Current core features include:

  • AI-powered PLC code generation
  • Siemens SCL generation
  • Siemens TIA Openness Function Block creation
  • Rockwell Structured Text generation
  • Rockwell AOI L5X generation
  • Logix Designer SDK import workflow
  • manual L5X export fallback
  • multiple AI provider support
  • local API key configuration
  • code preview
  • validation checks
  • worker logs
  • save/load project settings
  • public-release packaging work

Future improvements may include:

  • more machine templates,
  • conveyor logic templates,
  • lift logic templates,
  • pusher and diverter templates,
  • test generation,
  • simulation integration,
  • PLCSIM Advanced workflows,
  • more validation rules,
  • documentation generation,
  • GitHub release,
  • community examples.

Final Thoughts

Antomatix PLC Forge is an experiment in what AI-assisted industrial automation development could look like.
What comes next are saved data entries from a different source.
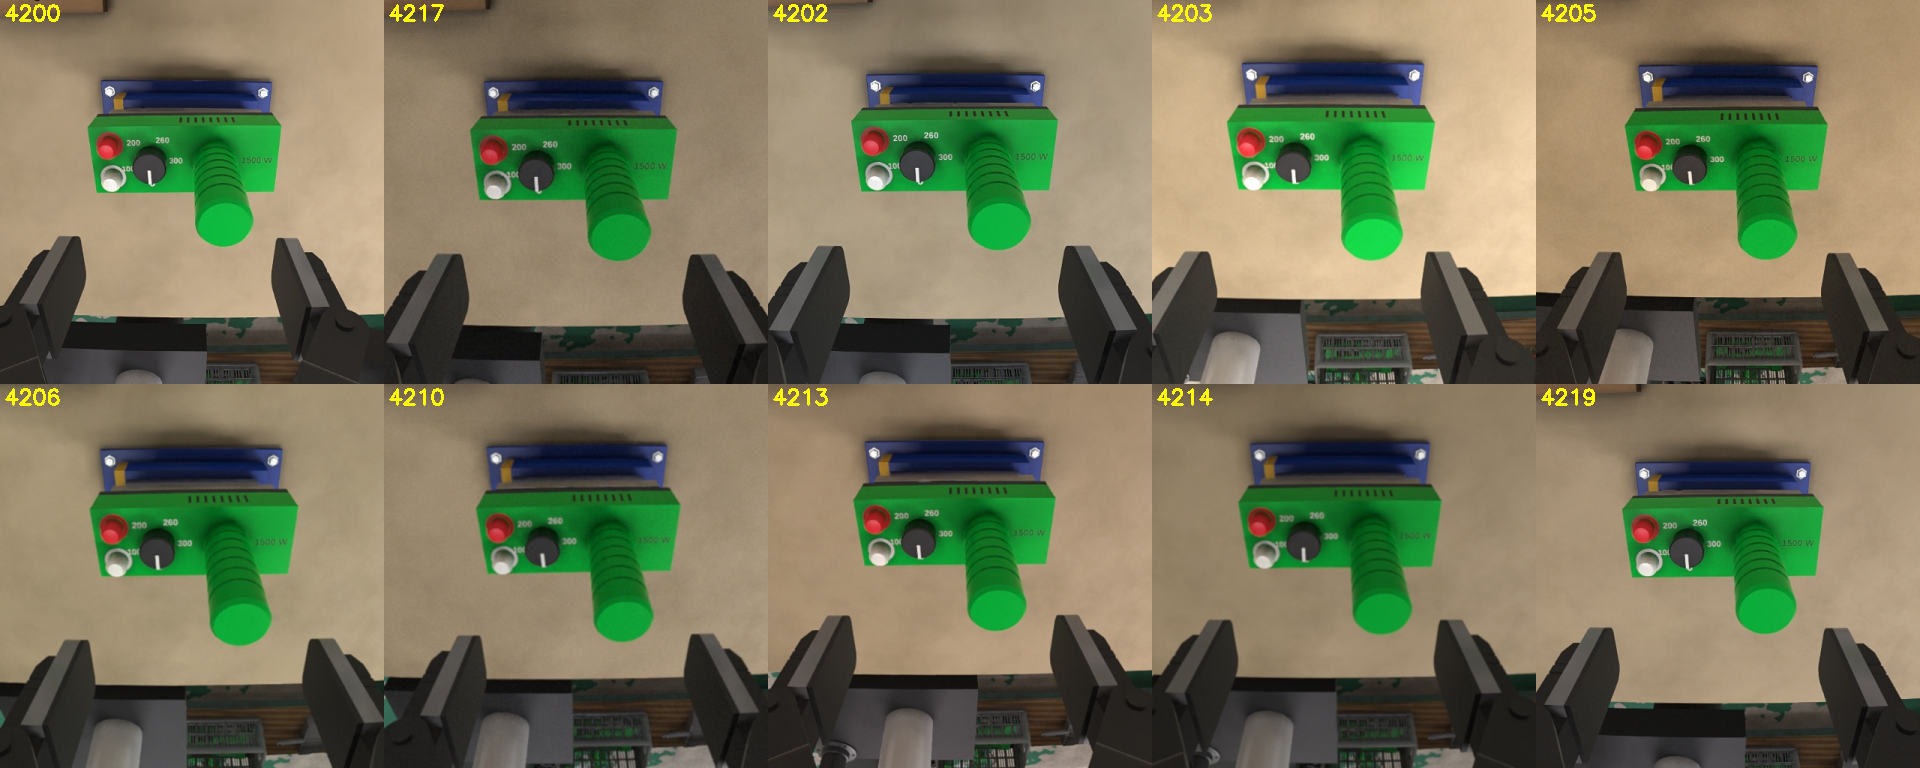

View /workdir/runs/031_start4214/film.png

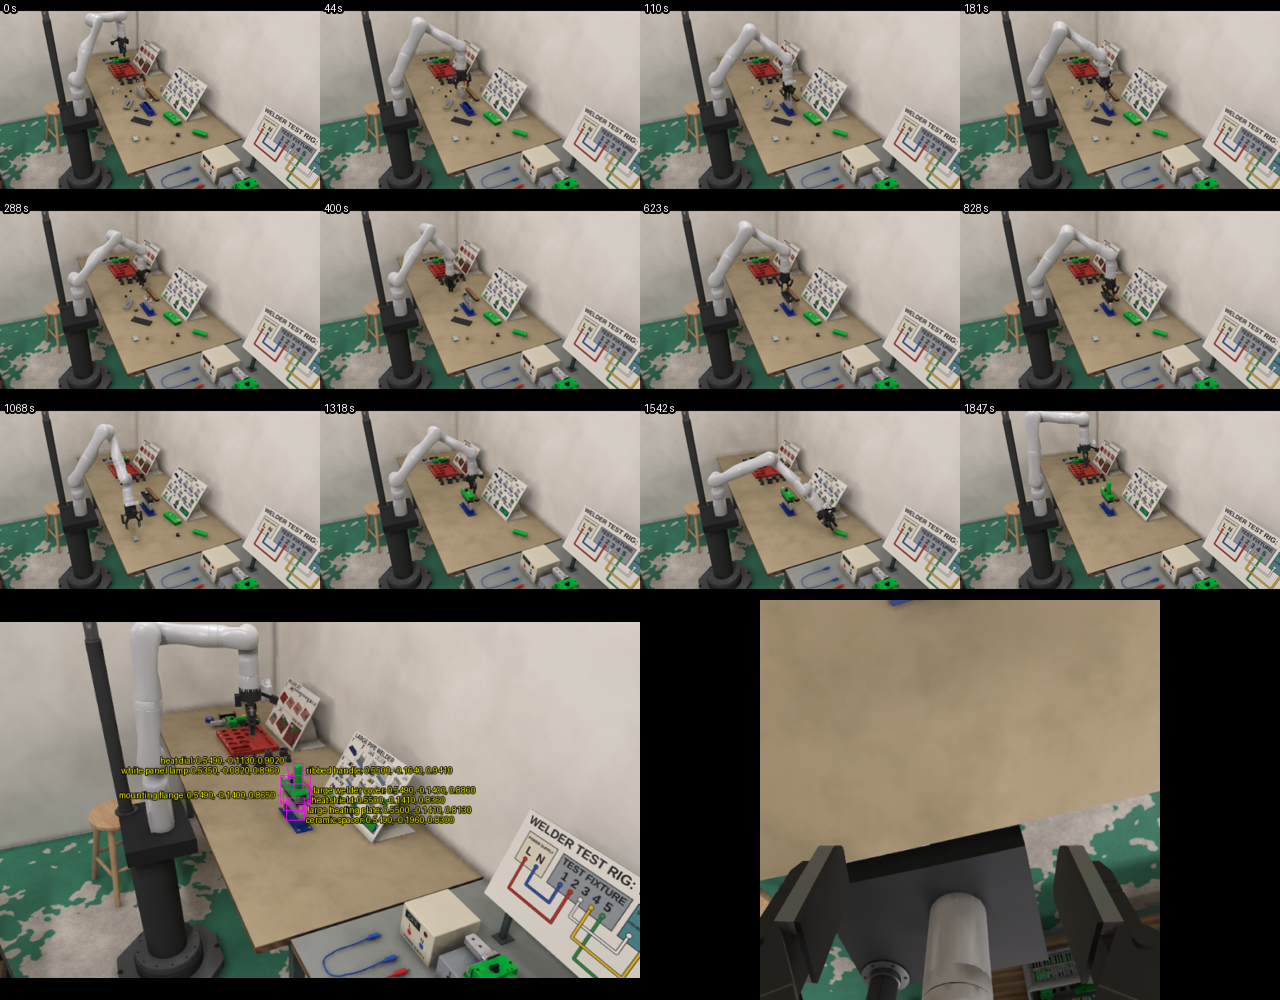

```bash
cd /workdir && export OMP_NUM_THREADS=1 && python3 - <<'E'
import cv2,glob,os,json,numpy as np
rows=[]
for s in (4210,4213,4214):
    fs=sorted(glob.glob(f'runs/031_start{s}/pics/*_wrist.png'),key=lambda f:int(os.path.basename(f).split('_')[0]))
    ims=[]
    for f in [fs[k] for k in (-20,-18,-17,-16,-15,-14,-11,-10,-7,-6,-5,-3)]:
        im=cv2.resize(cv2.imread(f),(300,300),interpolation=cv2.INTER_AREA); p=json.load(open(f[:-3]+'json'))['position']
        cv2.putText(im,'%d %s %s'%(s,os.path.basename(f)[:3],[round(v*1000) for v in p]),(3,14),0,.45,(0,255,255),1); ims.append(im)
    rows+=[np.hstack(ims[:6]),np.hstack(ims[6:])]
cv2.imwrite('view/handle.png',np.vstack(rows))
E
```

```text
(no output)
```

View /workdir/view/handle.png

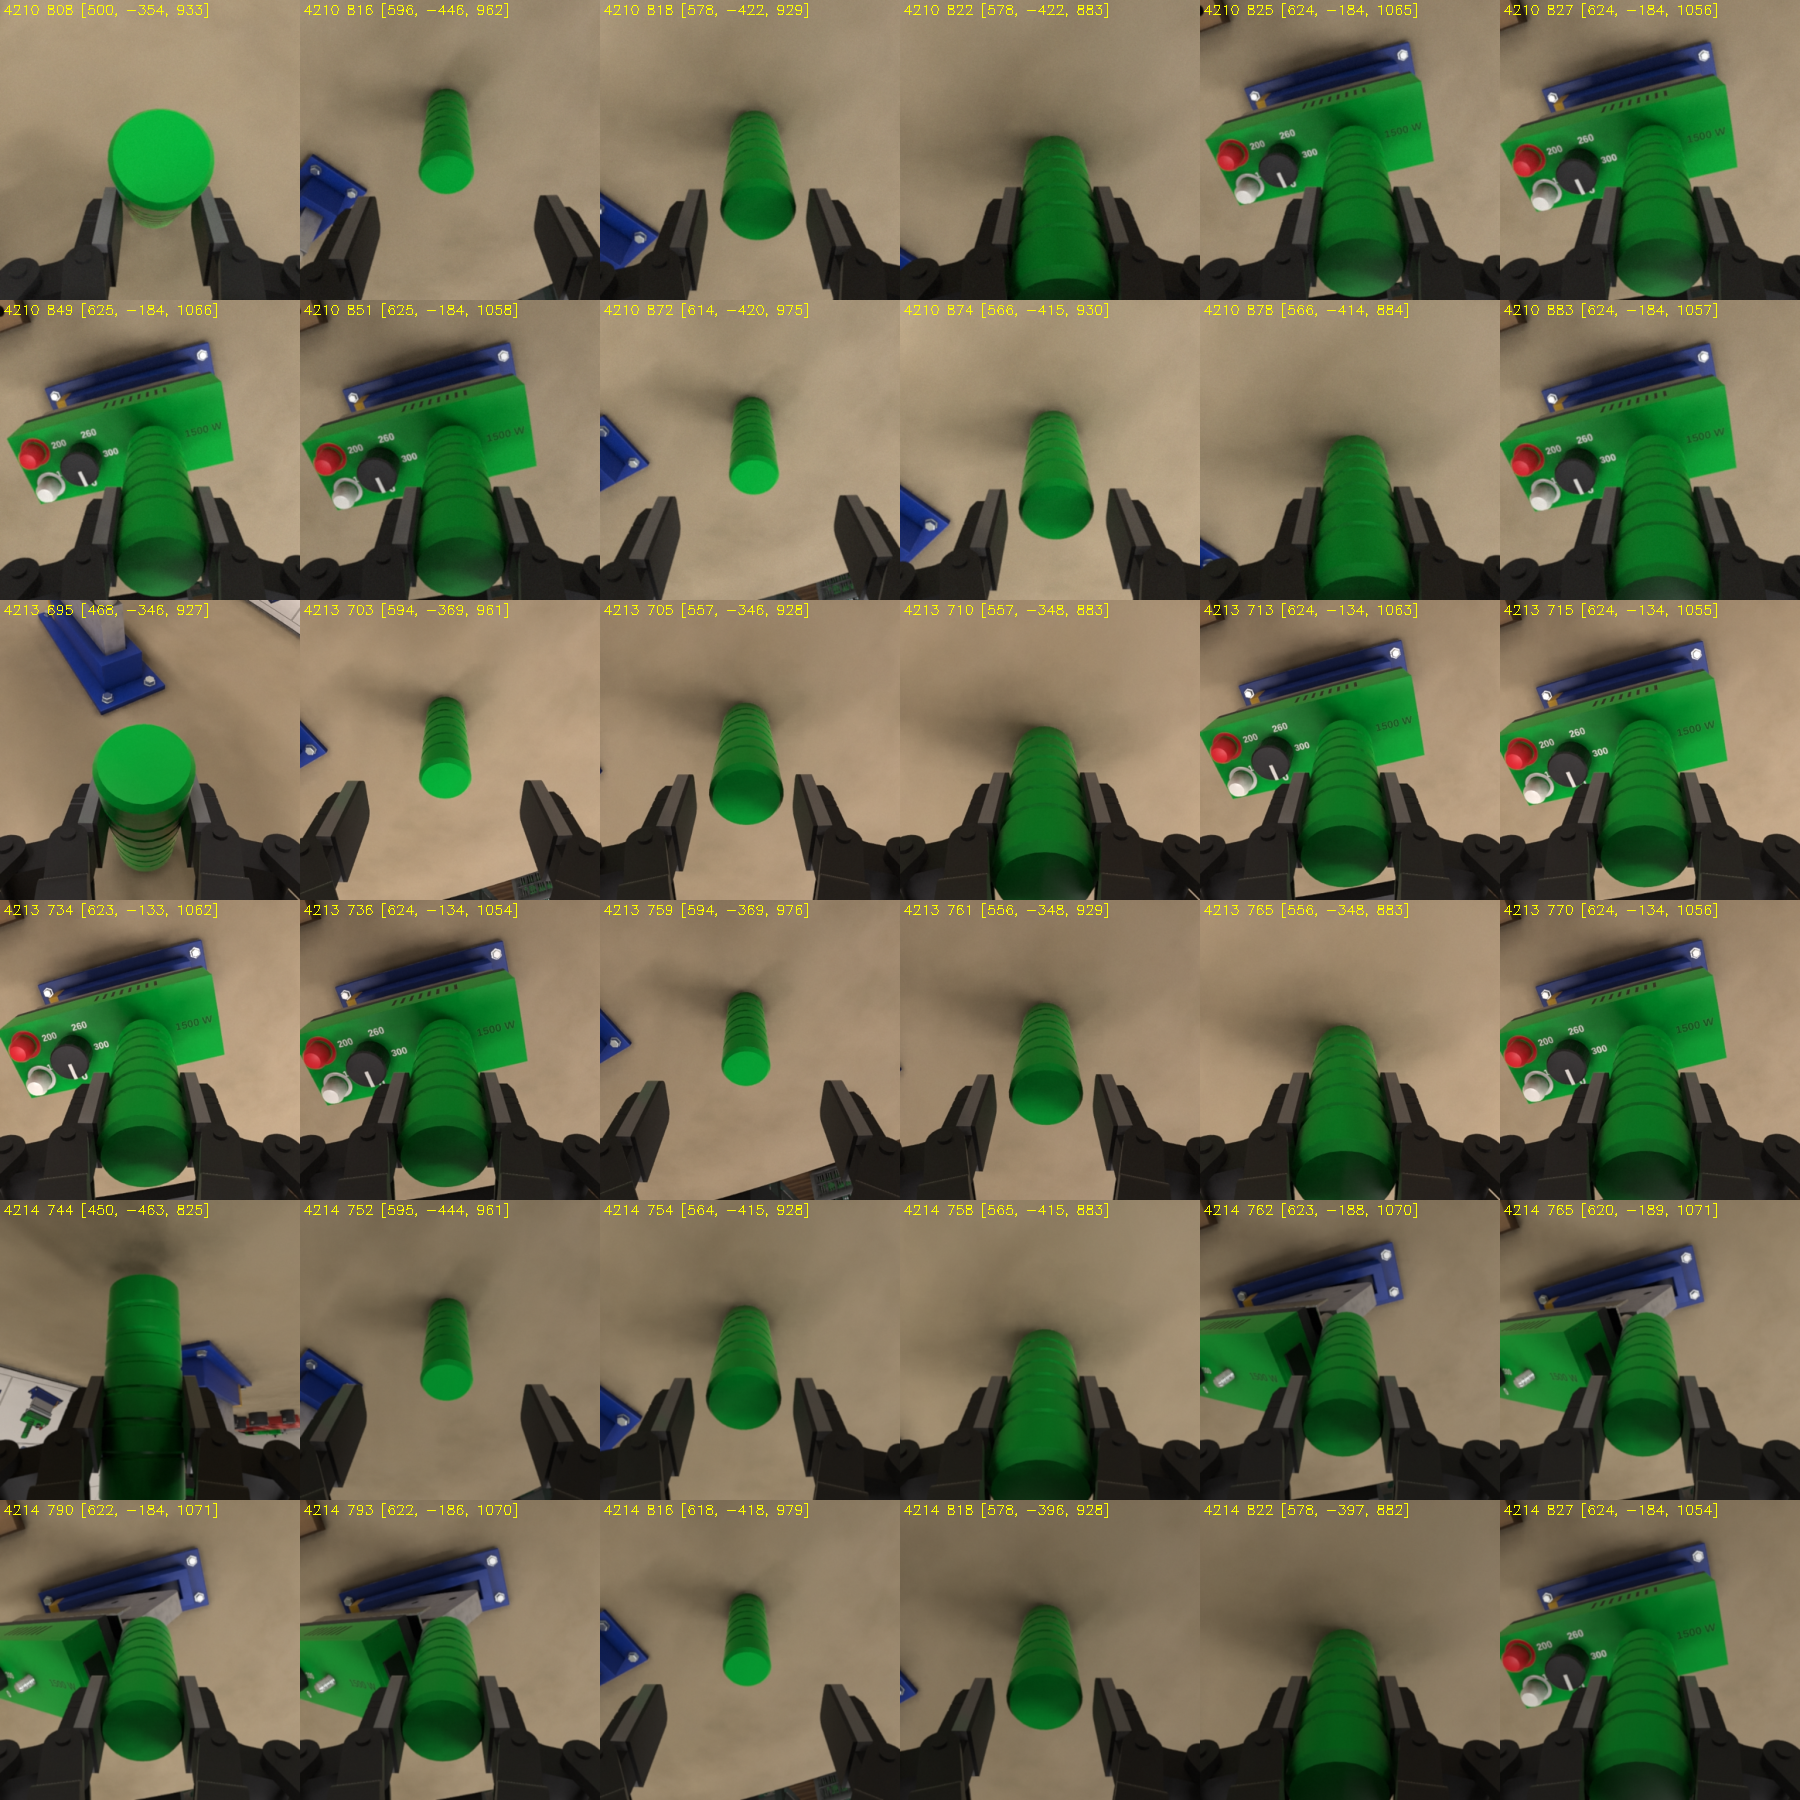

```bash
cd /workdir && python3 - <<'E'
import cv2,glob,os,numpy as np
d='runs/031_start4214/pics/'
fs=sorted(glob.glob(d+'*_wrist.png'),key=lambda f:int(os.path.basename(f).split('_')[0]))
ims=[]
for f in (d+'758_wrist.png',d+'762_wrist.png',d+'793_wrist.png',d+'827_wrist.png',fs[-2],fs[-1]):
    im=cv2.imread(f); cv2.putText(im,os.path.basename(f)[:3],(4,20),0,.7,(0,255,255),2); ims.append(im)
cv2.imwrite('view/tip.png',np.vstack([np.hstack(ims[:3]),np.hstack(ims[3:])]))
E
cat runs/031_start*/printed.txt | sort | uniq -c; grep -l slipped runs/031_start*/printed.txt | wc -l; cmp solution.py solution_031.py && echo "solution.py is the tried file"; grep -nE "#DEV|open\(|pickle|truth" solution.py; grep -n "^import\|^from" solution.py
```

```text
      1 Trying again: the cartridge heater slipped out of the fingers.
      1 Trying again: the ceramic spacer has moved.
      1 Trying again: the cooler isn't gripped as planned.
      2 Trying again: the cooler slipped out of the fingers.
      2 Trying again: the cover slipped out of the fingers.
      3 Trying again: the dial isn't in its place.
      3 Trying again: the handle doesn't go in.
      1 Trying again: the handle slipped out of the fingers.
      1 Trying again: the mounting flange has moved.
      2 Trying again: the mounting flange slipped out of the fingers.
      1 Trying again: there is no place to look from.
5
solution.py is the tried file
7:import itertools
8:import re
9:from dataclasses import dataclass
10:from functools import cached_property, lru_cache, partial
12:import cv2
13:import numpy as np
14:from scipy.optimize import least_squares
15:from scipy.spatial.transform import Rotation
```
The idea is not to replace PLC engineers.

The idea is to help engineers move faster.

Instead of spending time repeatedly writing the same boilerplate logic, engineers can describe the required behaviour, generate a draft, review it, and import it into the correct engineering platform.

For Siemens users, that means SCL Function Blocks created through TIA Openness.

For Allen-Bradley users, that means Structured Text Add-On Instructions created through the Logix Designer SDK and L5X workflows.

The future of PLC programming will still require engineering judgement, machine knowledge and safe commissioning practices.

But the tools are changing.

And Antomatix PLC Forge is one step toward faster, smarter and more flexible PLC development.


Disclaimer

Antomatix PLC Forge is an independent engineering tool and is not affiliated with, endorsed by, or sponsored by Siemens, Rockwell Automation, Allen-Bradley, OpenAI, Google, Groq, OpenRouter or Ollama.

All generated PLC code must be reviewed, tested and validated by qualified personnel before use in any real industrial system.